Das proprietäre Endolysin Staphefekt SA.100 besitzt drei funktionelle Abschnitte, die jeweils unterschiedliche Funktionen haben und gemeinsam eine enge Wirtsspezifität vermitteln: eine CBD für die Erkennung und Bindung an Oberflächenmoleküle von Staphylococcus aureus und zwei enzymatisch aktiven Domänen, eine Endopeptidase und eine Amidase.[8] Es wirkt fast ausschließlich gegen Bakterien der Art Staphylococcus aureus und wird in Cremes und Gelen der Marke Gladskin des niederländischen Unternehmens Micreos Human Health zur Linderung der Symptome von Hauterkrankungen wie Akne, Rosazea, Ekzemen sowie von Hautreizungen eingesetzt.[9]

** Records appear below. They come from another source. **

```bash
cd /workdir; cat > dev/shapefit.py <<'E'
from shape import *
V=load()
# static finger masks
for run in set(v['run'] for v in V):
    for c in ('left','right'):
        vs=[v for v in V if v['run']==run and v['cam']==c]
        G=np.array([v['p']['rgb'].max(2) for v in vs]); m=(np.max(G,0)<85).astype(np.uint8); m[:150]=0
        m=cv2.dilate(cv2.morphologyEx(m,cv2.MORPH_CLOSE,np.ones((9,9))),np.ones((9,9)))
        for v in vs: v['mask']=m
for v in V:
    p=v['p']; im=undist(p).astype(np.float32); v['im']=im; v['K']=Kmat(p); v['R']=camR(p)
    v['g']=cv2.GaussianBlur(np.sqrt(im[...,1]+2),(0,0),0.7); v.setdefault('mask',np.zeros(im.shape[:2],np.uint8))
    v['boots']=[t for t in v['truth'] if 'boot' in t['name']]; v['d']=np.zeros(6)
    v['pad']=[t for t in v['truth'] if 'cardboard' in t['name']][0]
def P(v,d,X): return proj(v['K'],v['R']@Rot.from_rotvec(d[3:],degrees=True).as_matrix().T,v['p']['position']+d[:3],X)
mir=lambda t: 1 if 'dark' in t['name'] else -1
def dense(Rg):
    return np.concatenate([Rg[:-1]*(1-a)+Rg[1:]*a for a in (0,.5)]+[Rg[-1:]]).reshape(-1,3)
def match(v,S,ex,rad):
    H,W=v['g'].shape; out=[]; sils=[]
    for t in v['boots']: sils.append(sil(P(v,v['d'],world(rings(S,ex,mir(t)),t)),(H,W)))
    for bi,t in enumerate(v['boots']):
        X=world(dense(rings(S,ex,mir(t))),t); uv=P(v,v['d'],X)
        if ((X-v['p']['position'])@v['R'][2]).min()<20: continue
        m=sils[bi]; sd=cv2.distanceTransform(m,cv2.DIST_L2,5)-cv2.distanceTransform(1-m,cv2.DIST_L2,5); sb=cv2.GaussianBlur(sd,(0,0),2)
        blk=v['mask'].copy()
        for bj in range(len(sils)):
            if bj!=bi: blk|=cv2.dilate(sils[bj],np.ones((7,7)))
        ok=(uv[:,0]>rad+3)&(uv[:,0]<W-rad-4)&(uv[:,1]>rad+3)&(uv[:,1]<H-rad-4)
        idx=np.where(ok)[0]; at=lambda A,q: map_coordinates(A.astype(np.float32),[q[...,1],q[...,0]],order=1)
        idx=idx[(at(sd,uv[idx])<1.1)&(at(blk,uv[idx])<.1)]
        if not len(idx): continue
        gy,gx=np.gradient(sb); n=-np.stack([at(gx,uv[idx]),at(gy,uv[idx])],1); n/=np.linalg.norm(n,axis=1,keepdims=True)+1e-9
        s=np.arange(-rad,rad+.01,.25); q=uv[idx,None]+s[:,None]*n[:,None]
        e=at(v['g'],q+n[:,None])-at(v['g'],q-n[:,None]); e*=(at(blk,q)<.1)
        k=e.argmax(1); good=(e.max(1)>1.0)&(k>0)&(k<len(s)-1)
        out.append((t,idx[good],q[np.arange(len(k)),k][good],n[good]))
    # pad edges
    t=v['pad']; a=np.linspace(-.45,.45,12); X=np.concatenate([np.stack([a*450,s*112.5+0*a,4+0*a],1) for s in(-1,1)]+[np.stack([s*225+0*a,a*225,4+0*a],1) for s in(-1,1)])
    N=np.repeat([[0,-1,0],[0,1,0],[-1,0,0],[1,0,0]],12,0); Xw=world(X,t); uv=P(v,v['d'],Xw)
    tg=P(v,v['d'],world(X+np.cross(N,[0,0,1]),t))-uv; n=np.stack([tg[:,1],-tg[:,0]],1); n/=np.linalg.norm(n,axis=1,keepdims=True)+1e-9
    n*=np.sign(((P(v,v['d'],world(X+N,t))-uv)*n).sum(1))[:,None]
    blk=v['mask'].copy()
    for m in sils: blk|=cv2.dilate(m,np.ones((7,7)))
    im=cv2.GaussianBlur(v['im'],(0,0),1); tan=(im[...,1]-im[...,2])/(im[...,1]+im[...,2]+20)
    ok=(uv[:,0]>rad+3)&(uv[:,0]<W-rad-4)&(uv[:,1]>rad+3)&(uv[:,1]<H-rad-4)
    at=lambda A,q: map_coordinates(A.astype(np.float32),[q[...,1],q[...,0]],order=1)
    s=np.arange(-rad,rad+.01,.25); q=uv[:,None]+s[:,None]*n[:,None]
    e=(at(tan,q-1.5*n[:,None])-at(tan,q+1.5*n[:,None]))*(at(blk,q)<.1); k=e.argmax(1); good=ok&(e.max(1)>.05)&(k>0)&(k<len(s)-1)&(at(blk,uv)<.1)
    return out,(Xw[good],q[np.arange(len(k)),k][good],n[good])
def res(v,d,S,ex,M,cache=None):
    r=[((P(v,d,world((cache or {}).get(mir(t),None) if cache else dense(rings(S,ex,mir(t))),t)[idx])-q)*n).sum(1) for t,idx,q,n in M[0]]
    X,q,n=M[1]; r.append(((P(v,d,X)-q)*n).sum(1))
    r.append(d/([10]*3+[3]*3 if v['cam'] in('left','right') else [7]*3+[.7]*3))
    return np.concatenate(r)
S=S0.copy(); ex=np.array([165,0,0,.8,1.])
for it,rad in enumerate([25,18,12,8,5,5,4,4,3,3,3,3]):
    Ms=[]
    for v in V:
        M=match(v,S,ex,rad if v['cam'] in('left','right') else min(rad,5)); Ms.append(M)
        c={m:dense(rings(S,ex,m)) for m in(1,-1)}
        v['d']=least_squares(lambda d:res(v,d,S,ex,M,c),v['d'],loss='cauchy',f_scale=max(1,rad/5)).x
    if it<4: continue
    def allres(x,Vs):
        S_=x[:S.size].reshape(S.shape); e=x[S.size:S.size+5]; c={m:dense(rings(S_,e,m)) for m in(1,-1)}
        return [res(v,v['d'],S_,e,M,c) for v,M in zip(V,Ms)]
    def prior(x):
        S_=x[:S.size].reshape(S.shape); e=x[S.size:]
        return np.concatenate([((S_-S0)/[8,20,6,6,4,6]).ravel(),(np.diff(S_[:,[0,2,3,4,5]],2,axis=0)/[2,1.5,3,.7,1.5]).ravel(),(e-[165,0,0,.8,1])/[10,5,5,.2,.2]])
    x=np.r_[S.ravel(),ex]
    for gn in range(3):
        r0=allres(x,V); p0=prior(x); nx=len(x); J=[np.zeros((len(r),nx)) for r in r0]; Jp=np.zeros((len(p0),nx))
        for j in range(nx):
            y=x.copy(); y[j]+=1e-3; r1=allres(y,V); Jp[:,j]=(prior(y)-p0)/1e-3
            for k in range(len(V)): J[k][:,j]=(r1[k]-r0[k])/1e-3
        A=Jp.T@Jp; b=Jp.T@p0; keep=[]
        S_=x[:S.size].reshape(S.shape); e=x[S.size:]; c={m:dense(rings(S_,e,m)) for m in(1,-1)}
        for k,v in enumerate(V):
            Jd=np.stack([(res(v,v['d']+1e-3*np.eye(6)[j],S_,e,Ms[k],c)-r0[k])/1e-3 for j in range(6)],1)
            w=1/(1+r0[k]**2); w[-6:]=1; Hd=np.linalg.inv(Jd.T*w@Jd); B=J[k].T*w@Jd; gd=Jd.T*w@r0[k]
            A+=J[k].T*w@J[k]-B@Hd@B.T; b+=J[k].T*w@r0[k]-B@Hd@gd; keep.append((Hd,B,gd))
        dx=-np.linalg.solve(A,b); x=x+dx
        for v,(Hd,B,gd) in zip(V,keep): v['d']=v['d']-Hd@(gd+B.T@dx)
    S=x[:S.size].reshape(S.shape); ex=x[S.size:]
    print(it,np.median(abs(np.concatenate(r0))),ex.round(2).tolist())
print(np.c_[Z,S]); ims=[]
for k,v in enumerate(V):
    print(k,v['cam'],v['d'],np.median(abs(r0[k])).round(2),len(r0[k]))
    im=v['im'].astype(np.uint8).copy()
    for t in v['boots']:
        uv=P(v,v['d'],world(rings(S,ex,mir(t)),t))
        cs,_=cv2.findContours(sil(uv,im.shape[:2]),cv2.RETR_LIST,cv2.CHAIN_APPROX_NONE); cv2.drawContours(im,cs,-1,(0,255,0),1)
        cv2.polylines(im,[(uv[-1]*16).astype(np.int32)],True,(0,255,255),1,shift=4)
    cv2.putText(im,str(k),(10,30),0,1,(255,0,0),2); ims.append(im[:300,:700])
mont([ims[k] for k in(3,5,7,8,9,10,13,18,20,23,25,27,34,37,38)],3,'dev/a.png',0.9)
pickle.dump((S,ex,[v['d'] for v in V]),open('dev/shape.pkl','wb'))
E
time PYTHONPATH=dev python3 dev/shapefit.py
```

Synthetische Endolysine sind künstlich hergestellte modifizierte antimikrobielle Proteine aus der Gruppe der Endolysine. Über Ladungsunterschiede docken synthetische Endolysine unspezifisch an die bakterielle Zellwand an und führen zu einem Abbau des Peptidoglycans der Bakterien. Durch den osmotischen Druck im Inneren lysieren die Bakterien. Verschiedene synthetische Endolysine wurden beschrieben, teilweise unter dem Markennamen Artilysine. Artilysine sind Fusionsproteine aus einem zellpenetrierenden Peptid und einem Endolysin[10] und wirken sowohl auf pathogene Gram-negative[11][12] und Gram-positive Bakterien.[13] Synthetische Endolysine haben keine Wirkung auf den Stoffwechsel innerhalb der Zelle und benötigen daher keinen aktiven Stoffwechsel der Bakterien, somit werden auch Zellen mit ruhendem Stoffwechsel eliminiert.[14][15] Persistierende Zellen spielen eine wichtige Rolle bei chronischen Krankheiten.[15] Aufgrund von Wirkweise, Resistenzstabilität und Spezifität, sowie fehlender Zytotoxizität, stellen Synthetische Endolysine eine Alternative zu herkömmlichen antimikrobiellen Stoffen dar.[15]